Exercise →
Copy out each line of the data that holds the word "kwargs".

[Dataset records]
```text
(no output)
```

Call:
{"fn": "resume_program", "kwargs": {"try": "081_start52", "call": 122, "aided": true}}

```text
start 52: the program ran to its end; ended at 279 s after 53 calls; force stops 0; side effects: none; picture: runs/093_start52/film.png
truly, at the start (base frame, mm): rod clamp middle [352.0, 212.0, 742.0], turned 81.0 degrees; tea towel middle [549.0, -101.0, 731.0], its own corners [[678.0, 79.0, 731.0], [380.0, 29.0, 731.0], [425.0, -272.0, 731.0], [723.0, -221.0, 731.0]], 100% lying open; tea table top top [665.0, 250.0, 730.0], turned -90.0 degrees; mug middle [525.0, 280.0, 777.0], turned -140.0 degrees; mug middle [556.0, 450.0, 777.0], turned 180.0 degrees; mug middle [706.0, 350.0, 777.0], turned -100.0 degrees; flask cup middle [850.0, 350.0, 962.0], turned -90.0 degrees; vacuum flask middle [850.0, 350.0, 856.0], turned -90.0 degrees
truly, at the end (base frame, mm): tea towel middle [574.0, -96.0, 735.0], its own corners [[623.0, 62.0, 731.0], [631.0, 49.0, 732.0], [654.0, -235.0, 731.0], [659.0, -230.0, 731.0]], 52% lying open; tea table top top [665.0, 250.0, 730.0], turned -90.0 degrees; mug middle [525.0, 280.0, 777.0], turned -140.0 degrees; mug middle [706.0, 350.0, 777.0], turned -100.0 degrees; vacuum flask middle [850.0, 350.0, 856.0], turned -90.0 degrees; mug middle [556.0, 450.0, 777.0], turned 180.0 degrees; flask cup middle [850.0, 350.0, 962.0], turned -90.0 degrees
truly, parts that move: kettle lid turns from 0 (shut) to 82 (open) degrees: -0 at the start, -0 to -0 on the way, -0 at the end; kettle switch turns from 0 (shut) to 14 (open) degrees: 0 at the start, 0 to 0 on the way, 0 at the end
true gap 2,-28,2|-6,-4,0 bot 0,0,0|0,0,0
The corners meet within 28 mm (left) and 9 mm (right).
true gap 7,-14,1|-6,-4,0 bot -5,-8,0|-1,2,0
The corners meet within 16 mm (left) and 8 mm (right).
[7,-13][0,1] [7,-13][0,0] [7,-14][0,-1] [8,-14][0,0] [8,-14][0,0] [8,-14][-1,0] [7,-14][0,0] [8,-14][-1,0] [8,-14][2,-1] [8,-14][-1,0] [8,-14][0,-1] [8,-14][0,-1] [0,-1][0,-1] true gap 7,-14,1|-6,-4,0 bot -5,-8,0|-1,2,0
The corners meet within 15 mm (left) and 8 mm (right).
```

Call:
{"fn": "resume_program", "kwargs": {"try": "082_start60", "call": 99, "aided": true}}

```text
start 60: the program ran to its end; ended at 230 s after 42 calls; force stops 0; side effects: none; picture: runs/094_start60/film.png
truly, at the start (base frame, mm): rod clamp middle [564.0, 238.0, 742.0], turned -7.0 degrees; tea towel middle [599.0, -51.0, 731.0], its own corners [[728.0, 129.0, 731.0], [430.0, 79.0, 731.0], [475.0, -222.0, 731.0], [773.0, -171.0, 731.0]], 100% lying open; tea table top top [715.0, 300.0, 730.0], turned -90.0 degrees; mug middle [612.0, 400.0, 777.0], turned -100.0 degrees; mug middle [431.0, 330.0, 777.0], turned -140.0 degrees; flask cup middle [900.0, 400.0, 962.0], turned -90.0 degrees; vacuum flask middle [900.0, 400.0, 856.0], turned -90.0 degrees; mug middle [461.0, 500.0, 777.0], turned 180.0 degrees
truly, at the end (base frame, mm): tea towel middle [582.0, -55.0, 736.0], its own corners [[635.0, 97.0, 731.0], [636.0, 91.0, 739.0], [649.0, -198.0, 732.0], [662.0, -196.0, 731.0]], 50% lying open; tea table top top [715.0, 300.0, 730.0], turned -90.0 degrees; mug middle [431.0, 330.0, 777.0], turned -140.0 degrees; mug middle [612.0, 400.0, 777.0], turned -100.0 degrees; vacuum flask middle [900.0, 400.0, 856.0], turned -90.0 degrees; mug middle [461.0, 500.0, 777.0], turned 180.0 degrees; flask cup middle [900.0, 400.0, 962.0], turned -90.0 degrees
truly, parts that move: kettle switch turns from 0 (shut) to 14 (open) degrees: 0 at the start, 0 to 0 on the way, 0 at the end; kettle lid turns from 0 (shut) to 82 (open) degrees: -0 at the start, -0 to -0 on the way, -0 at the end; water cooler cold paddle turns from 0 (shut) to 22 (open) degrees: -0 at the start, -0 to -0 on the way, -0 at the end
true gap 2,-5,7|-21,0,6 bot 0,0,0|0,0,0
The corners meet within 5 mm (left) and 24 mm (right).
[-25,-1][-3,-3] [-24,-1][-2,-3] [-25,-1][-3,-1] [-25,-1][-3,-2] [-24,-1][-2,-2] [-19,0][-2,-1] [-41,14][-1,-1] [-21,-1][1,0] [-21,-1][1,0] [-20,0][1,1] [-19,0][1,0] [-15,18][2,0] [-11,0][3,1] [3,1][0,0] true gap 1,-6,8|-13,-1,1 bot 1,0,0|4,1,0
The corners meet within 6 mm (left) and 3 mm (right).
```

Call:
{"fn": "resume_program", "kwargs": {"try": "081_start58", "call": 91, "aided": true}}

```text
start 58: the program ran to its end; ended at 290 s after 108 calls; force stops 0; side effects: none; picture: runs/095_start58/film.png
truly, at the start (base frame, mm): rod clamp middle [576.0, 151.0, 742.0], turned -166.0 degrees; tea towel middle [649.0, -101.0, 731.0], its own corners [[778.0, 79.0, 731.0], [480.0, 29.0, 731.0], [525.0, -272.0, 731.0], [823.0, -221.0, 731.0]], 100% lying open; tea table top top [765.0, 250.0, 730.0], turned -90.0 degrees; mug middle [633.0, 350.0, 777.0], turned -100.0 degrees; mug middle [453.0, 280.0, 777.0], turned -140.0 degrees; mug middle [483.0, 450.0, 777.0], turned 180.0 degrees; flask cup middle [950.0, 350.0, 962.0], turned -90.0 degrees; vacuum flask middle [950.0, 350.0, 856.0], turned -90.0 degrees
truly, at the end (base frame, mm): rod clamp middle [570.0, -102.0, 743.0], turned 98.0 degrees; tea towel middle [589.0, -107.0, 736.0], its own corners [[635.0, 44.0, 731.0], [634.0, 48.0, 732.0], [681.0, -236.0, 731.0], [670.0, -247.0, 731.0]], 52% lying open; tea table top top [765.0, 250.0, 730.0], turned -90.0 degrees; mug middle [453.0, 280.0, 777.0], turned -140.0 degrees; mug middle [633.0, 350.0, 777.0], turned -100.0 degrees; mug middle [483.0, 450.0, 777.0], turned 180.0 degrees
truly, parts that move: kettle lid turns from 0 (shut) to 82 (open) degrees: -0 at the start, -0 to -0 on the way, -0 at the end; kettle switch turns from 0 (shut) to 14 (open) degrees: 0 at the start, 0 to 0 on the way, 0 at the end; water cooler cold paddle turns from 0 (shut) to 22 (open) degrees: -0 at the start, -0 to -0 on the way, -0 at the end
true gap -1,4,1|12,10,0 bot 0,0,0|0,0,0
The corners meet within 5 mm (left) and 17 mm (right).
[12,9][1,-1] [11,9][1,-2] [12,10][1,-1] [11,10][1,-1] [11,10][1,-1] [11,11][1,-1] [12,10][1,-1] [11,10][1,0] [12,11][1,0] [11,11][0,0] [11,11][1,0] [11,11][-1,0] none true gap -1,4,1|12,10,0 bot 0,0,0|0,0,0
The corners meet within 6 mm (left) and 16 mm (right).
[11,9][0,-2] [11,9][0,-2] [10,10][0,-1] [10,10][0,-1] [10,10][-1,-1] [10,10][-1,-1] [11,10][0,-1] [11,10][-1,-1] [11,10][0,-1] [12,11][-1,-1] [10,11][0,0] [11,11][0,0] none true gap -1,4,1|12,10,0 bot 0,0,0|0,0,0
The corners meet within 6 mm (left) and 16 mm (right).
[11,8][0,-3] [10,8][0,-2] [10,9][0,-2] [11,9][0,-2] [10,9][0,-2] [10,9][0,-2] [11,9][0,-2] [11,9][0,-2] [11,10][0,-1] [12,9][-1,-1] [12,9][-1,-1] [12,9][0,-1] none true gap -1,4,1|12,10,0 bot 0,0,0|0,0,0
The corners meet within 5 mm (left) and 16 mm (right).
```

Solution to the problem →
{"fn": "resume_program", "kwargs": {"try": "081_start52", "call": 122, "aided": true}}
{"fn": "resume_program", "kwargs": {"try": "082_start60", "call": 99, "aided": true}}
{"fn": "resume_program", "kwargs": {"try": "081_start58", "call": 91, "aided": true}}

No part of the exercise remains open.